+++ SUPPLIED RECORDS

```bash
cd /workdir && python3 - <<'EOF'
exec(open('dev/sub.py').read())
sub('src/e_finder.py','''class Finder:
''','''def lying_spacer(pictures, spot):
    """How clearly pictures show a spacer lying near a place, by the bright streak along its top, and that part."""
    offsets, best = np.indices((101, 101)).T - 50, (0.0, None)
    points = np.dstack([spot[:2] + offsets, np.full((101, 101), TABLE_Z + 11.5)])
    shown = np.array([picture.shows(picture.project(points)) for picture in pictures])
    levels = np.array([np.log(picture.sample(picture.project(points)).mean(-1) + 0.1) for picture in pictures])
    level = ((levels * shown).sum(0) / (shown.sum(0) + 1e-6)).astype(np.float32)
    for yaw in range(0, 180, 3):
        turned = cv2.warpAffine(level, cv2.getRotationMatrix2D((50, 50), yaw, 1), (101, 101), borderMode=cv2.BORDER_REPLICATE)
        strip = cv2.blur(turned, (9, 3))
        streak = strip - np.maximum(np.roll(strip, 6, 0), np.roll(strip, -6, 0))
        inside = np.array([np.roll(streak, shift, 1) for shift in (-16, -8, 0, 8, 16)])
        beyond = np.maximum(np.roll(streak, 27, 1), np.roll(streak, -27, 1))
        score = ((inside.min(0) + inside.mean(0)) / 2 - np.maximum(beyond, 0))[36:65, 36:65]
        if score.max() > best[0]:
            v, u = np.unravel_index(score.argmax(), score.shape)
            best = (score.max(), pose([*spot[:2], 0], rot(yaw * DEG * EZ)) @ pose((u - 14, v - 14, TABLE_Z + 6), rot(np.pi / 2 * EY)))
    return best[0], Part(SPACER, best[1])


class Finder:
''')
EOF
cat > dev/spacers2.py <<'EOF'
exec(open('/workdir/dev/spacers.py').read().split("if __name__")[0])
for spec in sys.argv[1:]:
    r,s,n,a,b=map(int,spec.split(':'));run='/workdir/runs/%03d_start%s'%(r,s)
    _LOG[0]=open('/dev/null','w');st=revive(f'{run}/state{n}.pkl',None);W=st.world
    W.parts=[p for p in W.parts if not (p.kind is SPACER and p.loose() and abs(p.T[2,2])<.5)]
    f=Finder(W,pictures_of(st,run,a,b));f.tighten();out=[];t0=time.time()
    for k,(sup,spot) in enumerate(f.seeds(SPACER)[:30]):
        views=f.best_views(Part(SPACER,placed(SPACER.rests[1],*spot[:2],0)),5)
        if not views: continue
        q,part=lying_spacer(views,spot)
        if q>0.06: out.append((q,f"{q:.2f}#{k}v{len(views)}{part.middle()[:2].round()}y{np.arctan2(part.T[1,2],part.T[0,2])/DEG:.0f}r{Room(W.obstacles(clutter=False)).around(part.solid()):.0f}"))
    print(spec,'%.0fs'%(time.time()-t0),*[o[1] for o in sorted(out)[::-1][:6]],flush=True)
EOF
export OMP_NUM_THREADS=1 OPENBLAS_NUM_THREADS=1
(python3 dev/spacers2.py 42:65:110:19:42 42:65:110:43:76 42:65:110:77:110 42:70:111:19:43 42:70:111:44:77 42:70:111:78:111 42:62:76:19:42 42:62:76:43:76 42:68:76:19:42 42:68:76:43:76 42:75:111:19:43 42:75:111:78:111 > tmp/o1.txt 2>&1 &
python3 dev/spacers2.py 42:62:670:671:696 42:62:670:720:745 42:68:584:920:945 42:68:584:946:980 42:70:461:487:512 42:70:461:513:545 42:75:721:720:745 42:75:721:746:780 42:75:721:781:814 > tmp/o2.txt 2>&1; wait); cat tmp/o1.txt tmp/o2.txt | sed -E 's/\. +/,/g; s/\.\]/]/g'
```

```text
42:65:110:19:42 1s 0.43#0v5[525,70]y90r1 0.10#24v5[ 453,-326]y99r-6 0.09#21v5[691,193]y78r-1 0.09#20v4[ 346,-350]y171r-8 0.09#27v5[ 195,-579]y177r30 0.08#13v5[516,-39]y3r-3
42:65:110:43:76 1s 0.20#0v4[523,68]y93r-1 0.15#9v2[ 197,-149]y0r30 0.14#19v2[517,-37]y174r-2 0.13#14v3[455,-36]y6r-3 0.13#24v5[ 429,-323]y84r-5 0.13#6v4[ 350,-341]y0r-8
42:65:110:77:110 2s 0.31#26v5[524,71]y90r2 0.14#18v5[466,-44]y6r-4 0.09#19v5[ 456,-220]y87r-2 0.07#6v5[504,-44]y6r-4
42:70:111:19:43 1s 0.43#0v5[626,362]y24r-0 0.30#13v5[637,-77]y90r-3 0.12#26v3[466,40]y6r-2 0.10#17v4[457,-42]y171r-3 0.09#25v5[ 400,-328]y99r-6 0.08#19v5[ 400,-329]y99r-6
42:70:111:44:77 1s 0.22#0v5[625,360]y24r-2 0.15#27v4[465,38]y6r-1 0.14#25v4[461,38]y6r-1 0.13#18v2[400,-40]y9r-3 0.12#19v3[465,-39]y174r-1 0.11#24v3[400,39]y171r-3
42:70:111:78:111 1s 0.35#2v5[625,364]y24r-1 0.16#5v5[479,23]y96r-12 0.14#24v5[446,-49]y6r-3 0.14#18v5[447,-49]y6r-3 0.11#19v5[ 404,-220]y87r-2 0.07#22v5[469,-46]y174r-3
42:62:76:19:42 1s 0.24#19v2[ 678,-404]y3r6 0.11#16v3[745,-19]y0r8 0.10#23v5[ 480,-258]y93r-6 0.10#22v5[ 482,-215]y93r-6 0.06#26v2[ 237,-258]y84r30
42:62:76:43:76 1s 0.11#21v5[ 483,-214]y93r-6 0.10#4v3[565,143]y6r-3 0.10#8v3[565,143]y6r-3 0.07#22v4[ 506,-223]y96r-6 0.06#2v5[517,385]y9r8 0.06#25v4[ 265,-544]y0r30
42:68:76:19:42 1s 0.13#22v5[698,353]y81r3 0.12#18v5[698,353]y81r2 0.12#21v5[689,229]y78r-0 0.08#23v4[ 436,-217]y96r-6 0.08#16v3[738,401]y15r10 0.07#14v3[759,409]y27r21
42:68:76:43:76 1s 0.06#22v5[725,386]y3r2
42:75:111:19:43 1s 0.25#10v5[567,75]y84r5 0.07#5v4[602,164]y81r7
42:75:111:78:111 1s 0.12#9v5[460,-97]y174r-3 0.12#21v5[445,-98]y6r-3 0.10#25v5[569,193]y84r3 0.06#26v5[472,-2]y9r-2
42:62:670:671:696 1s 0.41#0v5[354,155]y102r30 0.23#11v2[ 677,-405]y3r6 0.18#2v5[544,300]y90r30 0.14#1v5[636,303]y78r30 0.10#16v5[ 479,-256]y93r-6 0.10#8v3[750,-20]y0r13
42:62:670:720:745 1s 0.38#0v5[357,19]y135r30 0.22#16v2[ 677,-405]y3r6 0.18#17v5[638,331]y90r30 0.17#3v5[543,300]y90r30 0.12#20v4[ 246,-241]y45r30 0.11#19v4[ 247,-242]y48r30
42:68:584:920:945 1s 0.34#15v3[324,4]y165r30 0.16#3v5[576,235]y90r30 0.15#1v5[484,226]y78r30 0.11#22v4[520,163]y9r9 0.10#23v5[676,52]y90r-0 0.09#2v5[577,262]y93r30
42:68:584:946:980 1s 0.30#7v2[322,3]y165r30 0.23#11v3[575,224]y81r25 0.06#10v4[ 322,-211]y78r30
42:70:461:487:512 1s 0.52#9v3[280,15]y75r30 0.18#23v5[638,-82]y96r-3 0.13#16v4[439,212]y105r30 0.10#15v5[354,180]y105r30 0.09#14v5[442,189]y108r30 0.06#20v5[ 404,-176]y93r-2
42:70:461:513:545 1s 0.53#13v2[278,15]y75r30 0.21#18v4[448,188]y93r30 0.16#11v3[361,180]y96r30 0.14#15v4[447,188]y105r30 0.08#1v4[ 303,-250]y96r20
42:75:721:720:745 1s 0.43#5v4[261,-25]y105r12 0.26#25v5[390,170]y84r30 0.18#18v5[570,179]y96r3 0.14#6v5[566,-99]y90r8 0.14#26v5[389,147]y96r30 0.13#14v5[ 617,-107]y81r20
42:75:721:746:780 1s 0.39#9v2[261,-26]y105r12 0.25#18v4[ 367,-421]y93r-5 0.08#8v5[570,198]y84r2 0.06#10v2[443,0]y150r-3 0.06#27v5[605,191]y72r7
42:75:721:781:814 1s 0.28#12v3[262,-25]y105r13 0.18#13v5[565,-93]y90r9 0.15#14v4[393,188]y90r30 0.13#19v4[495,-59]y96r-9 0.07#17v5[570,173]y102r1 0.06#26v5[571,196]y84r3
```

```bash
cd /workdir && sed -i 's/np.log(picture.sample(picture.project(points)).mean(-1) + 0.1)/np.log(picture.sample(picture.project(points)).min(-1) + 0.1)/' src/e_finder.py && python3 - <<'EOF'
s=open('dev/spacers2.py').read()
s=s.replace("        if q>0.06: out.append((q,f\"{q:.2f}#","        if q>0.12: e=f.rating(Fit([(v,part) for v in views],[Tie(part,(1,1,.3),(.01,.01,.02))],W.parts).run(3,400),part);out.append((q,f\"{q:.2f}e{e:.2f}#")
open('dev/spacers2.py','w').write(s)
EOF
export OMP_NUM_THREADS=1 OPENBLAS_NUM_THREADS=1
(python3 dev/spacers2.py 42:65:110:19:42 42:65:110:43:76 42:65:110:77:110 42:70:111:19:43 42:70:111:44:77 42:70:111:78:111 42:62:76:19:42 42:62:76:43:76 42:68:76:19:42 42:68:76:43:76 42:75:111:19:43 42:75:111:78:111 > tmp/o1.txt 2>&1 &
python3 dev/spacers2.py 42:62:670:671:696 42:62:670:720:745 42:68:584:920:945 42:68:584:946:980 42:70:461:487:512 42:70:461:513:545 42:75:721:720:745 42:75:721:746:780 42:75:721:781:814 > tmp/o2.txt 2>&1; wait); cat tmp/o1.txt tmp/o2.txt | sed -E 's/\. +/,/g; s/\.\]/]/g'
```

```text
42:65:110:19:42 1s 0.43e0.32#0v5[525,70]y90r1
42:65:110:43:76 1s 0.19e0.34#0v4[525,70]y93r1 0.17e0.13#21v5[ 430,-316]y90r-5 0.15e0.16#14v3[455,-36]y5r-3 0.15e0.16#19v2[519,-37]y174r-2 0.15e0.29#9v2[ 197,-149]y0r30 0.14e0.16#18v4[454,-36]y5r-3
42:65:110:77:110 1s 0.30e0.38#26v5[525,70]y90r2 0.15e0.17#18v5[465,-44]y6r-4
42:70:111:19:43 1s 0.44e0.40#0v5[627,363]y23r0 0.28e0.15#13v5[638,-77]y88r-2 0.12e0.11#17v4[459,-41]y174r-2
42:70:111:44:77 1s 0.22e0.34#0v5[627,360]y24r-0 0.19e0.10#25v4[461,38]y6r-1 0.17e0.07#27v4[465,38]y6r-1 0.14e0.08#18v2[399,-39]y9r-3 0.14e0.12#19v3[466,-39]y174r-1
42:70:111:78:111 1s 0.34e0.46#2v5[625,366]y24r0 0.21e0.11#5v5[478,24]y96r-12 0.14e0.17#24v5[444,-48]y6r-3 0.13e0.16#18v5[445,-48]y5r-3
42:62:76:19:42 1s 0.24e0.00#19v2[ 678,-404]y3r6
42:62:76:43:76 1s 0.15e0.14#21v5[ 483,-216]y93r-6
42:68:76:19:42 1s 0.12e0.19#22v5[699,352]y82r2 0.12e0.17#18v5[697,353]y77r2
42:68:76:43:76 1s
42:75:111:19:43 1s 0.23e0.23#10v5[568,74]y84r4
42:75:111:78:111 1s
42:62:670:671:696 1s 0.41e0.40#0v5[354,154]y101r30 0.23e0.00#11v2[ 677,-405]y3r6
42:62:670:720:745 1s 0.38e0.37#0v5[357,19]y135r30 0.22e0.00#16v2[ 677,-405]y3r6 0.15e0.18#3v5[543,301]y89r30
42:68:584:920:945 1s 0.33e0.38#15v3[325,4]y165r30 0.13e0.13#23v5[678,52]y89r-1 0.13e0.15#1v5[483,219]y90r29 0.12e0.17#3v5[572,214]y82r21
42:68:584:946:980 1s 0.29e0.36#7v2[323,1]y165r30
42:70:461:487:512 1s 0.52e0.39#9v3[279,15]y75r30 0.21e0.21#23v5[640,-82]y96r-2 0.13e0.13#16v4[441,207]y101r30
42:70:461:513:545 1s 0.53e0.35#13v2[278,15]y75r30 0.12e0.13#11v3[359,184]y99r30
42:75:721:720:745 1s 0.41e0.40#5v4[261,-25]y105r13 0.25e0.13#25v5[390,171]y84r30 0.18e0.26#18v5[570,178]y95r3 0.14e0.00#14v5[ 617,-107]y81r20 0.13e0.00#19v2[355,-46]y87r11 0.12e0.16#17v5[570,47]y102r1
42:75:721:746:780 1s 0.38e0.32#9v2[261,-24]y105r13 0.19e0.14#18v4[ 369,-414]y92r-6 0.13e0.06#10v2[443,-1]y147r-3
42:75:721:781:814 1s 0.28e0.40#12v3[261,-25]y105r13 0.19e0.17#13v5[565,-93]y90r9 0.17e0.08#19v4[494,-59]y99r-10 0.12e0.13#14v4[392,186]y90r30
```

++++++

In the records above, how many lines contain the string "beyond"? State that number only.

2